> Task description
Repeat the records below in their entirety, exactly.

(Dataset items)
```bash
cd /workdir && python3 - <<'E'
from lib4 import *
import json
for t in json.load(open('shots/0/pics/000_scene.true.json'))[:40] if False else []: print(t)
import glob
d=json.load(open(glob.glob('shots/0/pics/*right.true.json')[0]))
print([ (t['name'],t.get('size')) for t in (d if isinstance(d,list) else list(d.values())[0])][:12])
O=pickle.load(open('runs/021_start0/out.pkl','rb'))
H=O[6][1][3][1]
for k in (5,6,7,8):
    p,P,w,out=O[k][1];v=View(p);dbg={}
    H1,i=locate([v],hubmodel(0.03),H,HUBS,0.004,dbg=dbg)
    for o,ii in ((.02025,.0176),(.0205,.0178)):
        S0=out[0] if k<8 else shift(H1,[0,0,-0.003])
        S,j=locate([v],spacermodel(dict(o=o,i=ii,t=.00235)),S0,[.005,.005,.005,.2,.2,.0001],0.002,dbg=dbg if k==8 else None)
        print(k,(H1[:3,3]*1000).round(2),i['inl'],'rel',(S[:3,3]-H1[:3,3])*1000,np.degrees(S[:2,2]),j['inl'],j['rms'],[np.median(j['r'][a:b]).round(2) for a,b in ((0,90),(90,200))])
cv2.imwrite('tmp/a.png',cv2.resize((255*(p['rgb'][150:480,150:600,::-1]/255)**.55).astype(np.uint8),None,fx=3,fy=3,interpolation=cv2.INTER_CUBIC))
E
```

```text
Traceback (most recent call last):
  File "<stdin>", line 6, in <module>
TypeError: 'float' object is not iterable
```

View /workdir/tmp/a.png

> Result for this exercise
```bash
cd /workdir && python3 - <<'E'
from lib4 import *
import json
for t in json.load(open('shots/0/pics/000_scene.true.json'))[:40] if False else []: print(t)
import glob
d=json.load(open(glob.glob('shots/0/pics/*right.true.json')[0]))
print([ (t['name'],t.get('size')) for t in (d if isinstance(d,list) else list(d.values())[0])][:12])
O=pickle.load(open('runs/021_start0/out.pkl','rb'))
H=O[6][1][3][1]
for k in (5,6,7,8):
    p,P,w,out=O[k][1];v=View(p);dbg={}
    H1,i=locate([v],hubmodel(0.03),H,HUBS,0.004,dbg=dbg)
    for o,ii in ((.02025,.0176),(.0205,.0178)):
        S0=out[0] if k<8 else shift(H1,[0,0,-0.003])
        S,j=locate([v],spacermodel(dict(o=o,i=ii,t=.00235)),S0,[.005,.005,.005,.2,.2,.0001],0.002,dbg=dbg if k==8 else None)
        print(k,(H1[:3,3]*1000).round(2),i['inl'],'rel',(S[:3,3]-H1[:3,3])*1000,np.degrees(S[:2,2]),j['inl'],j['rms'],[np.median(j['r'][a:b]).round(2) for a,b in ((0,90),(90,200))])
cv2.imwrite('tmp/a.png',cv2.resize((255*(p['rgb'][150:480,150:600,::-1]/255)**.55).astype(np.uint8),None,fx=3,fy=3,interpolation=cv2.INTER_CUBIC))
E
```

```text
Traceback (most recent call last):
  File "<stdin>", line 6, in <module>
TypeError: 'float' object is not iterable
```

View /workdir/tmp/a.png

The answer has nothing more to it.